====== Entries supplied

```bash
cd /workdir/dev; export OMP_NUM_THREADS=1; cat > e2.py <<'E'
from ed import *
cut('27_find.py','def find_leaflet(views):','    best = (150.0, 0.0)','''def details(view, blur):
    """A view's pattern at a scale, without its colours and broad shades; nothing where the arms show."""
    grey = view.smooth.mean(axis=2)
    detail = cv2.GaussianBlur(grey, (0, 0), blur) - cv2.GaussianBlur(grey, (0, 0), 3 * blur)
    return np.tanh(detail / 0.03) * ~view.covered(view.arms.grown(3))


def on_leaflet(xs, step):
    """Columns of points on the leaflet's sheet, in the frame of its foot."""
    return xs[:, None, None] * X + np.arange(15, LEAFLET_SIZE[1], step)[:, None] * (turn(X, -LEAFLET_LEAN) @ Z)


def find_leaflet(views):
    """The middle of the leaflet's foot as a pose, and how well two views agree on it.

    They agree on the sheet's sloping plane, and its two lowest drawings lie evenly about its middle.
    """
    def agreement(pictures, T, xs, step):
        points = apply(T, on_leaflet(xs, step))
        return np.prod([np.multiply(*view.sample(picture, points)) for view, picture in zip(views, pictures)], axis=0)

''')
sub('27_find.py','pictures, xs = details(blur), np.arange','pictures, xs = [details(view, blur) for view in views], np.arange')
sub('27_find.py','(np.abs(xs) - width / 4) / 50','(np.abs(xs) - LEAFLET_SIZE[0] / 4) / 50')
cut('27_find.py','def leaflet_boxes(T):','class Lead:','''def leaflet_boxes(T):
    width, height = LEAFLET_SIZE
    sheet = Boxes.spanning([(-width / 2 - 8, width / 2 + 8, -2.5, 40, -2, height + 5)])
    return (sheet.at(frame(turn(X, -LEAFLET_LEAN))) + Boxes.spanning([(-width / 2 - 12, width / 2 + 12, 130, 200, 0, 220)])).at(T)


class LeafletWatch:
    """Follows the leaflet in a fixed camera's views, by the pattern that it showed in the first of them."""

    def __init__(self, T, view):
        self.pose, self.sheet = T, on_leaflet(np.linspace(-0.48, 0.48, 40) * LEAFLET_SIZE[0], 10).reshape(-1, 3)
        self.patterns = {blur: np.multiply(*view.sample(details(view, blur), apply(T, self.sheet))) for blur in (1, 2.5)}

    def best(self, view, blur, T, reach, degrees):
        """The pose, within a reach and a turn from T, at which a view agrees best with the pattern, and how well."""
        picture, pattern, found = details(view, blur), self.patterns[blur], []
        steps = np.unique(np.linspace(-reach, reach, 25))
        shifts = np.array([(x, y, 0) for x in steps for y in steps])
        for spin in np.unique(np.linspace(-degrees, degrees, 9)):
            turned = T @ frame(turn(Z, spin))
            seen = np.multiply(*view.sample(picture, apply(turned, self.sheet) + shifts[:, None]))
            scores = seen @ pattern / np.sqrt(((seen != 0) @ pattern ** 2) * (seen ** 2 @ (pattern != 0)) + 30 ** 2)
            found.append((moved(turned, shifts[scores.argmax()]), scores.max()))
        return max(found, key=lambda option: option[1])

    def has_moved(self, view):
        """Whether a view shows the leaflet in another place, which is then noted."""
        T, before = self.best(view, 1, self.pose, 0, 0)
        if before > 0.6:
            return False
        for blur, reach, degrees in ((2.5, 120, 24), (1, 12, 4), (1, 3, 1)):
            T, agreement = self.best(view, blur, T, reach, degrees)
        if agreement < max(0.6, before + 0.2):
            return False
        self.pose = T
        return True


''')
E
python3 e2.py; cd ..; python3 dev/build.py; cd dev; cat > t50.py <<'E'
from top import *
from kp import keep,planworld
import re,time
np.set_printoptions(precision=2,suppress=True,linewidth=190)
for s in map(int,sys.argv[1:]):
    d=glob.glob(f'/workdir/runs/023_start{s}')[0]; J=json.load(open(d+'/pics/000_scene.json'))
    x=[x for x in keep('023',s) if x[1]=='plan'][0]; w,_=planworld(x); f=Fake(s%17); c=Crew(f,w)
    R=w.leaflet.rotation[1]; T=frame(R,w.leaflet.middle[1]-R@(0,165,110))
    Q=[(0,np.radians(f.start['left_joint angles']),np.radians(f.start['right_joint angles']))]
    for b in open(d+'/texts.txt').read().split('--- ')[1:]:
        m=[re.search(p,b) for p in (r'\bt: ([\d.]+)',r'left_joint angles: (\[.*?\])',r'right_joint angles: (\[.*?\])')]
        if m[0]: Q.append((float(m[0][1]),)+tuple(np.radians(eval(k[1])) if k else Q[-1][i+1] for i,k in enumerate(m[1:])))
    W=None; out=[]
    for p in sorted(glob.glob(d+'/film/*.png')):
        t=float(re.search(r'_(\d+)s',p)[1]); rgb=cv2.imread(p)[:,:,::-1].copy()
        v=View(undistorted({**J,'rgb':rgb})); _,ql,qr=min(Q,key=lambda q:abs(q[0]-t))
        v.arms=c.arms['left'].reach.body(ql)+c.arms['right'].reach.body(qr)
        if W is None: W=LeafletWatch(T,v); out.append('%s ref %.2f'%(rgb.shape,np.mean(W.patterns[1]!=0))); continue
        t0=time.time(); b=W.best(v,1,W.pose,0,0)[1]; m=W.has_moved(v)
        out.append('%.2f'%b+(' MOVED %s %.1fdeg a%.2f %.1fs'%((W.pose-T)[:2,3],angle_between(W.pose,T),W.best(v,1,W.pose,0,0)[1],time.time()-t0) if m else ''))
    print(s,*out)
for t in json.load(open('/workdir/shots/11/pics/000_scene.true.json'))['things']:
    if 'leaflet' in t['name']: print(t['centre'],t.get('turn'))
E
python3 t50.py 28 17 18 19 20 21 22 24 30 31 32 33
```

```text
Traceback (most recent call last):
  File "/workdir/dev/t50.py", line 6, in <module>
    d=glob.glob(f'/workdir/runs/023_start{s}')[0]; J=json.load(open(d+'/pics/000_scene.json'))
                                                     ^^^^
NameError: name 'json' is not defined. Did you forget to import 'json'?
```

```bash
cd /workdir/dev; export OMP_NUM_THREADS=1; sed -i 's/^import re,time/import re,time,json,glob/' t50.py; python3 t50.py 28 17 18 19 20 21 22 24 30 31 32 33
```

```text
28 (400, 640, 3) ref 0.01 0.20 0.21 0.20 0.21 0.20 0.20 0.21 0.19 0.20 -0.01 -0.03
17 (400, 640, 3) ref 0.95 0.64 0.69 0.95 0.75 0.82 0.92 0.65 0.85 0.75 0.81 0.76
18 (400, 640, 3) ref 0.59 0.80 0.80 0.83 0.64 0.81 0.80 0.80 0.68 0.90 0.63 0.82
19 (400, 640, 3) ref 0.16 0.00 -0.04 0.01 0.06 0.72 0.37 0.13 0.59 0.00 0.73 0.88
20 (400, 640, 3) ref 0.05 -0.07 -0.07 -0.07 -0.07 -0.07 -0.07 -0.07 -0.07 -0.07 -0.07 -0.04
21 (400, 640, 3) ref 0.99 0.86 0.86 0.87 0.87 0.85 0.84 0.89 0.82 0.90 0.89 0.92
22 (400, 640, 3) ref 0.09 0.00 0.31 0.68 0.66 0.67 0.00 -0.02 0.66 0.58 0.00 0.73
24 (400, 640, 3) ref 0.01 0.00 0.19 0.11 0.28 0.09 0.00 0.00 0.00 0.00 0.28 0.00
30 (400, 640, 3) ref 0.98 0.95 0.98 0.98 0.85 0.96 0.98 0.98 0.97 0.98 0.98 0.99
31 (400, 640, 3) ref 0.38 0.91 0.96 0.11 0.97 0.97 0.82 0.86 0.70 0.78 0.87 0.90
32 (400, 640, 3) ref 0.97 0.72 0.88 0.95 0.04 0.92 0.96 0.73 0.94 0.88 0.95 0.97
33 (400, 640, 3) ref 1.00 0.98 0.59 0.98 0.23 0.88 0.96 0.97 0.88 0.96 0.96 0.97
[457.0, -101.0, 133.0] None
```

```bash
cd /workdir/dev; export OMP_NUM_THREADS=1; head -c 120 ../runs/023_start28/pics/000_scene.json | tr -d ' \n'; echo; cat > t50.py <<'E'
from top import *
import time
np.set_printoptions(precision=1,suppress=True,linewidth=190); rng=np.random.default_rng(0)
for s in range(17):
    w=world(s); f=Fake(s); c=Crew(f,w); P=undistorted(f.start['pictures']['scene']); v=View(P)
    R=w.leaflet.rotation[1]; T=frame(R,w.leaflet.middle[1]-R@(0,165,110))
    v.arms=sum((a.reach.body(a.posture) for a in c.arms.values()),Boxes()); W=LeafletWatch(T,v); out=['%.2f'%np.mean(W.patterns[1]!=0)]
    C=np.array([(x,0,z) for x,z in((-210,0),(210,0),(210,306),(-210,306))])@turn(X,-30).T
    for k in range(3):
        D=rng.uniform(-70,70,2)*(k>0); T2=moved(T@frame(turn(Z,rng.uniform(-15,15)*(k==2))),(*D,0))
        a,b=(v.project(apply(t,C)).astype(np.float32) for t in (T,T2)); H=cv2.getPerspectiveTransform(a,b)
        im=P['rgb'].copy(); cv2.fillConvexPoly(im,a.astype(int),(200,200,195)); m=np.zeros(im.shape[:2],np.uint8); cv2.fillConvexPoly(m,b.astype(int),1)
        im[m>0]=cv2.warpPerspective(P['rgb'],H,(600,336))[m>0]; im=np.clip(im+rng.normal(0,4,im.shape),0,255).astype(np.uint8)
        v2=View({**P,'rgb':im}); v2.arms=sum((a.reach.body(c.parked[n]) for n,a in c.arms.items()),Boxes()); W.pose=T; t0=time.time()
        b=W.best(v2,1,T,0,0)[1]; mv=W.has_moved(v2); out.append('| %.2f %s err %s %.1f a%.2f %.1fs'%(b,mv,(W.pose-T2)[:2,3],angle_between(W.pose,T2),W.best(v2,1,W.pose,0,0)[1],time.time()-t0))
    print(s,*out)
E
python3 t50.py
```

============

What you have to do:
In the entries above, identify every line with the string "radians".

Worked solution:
    Q=[(0,np.radians(f.start['left_joint angles']),np.radians(f.start['right_joint angles']))]
        if m[0]: Q.append((float(m[0][1]),)+tuple(np.radians(eval(k[1])) if k else Q[-1][i+1] for i,k in enumerate(m[1:])))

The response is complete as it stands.